Tolkien's poems are variously in modern English, Old English, Gothic, and Tolkien's constructed languages, especially his Elvish languages, Quenya, such as Namárië, and Sindarin, such as A Elbereth Gilthoniel. Shippey notes that Tolkien believed that the sound of a language conveyed a specific pleasure, even if untranslated.

Start of "Namárië": Galadriel's Lament in Lórien
| Quenya, in Tengwar script | | Transliterated Quenya | | Translation |
| | |
Ai! laurië lantar lassi súrinen, yéni únótimë ve rámar aldaron! Yéni ve lintë yuldar avánier mi oromardi lisse-miruvóreva...
 | |
Ah! like gold fall the leaves in the wind, long years numberless as the wings of trees! The years have passed like swift draughts of the sweet mead in lofty halls beyond the West,
 |

== Legacy ==

=== In fantasy ===

Hark! We have heard of Oric the hunter,
Guthlach the great-thewed, and other goodmen
Following far, fellowship vengeful,
Over the heath, into the underground,
Running their road through a rugged portal.

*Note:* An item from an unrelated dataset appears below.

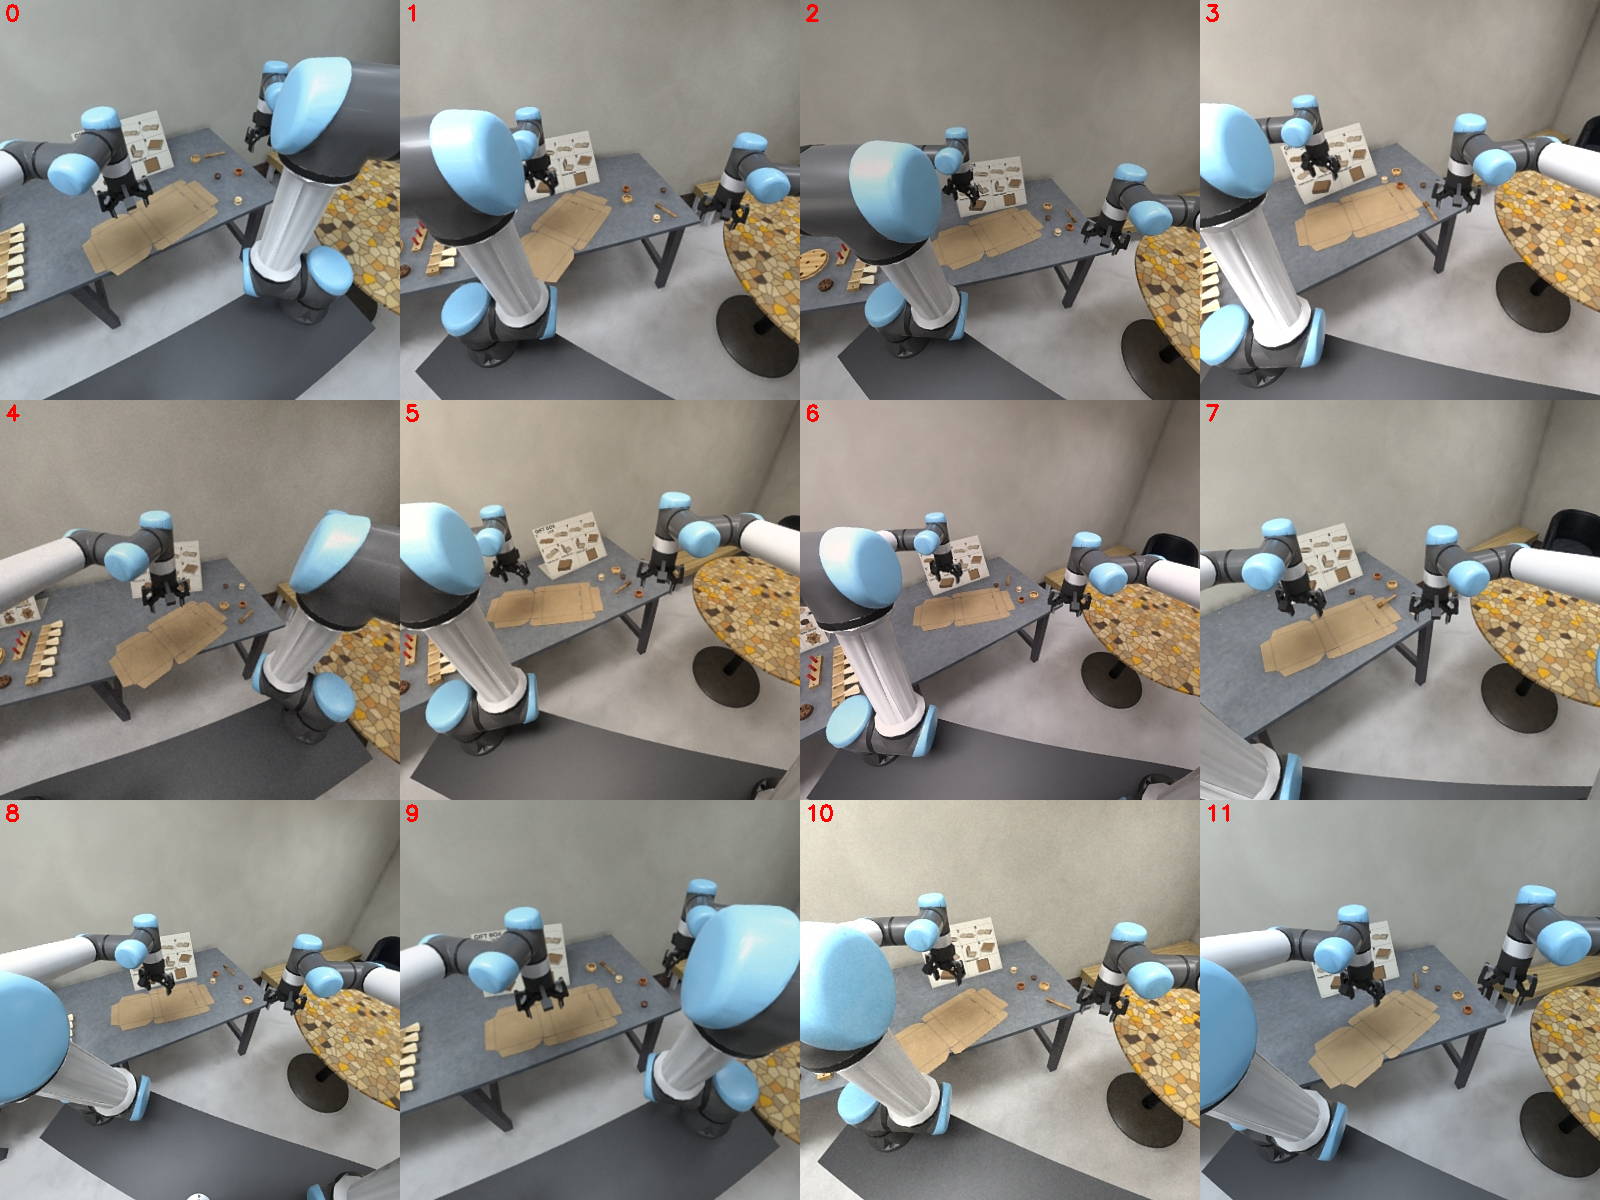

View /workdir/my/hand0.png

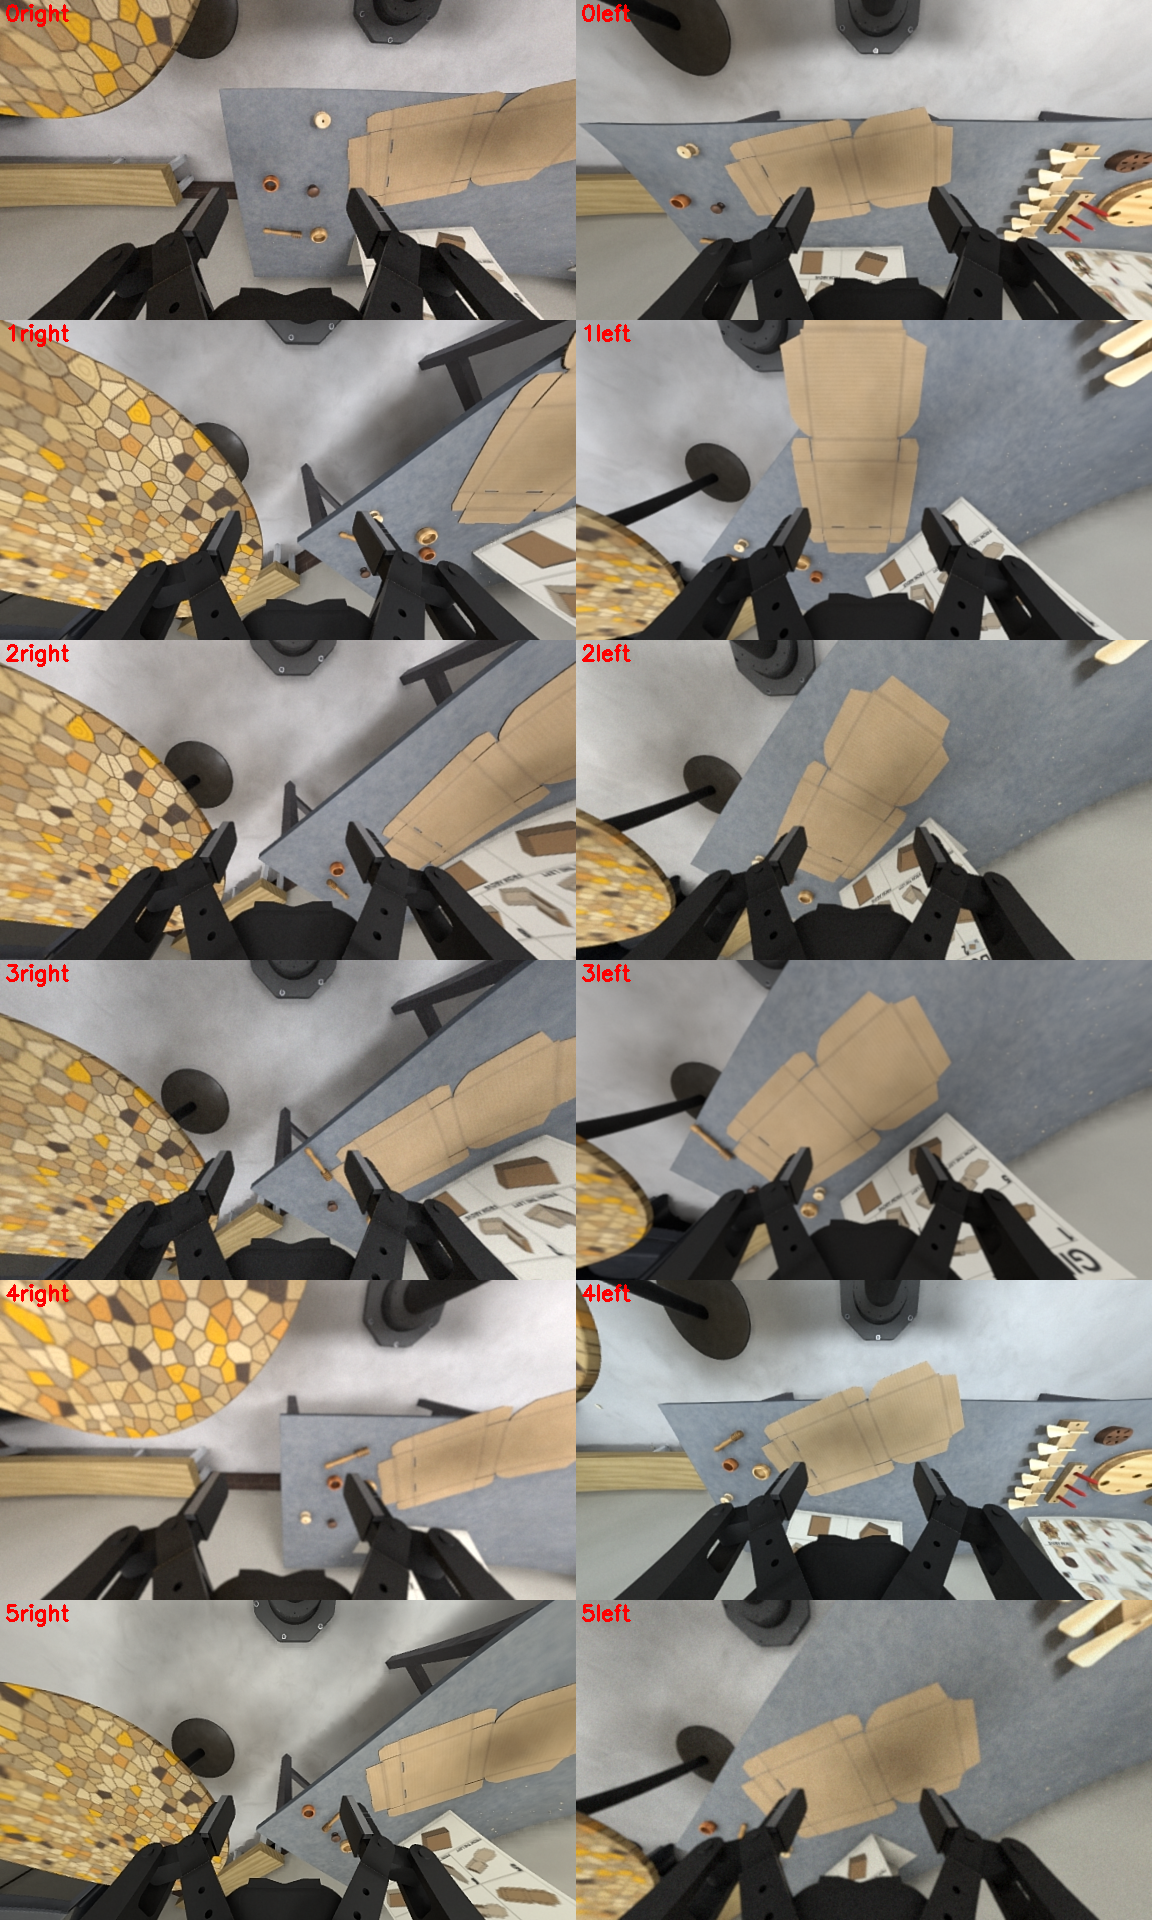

While The Lord of the Rings has given rise to a large number of adaptations and derivative works, the poems embedded in the text have long been overlooked, and almost never emulated by other fantasy writers. An exception is Poul and Karen Anderson's 1991 short story "Faith", in After the King, a 1991 hommage to Tolkien published on the centenary of his birth. The story ends with two stanzas of "The Wrath of the Fathers, Aeland's epic", written in Old English-style alliterative verse.

=== Settings ===

Seven of Tolkien's songs (all but one, "Errantry", from The Lord of the Rings) were made into a song-cycle, The Road Goes Ever On, set to music by Donald Swann in 1967. The Tolkien Ensemble, founded in 1995, set all the poetry in The Lord of the Rings to music, publishing it on four CDs between 1997 and 2005. The settings were well received by critics.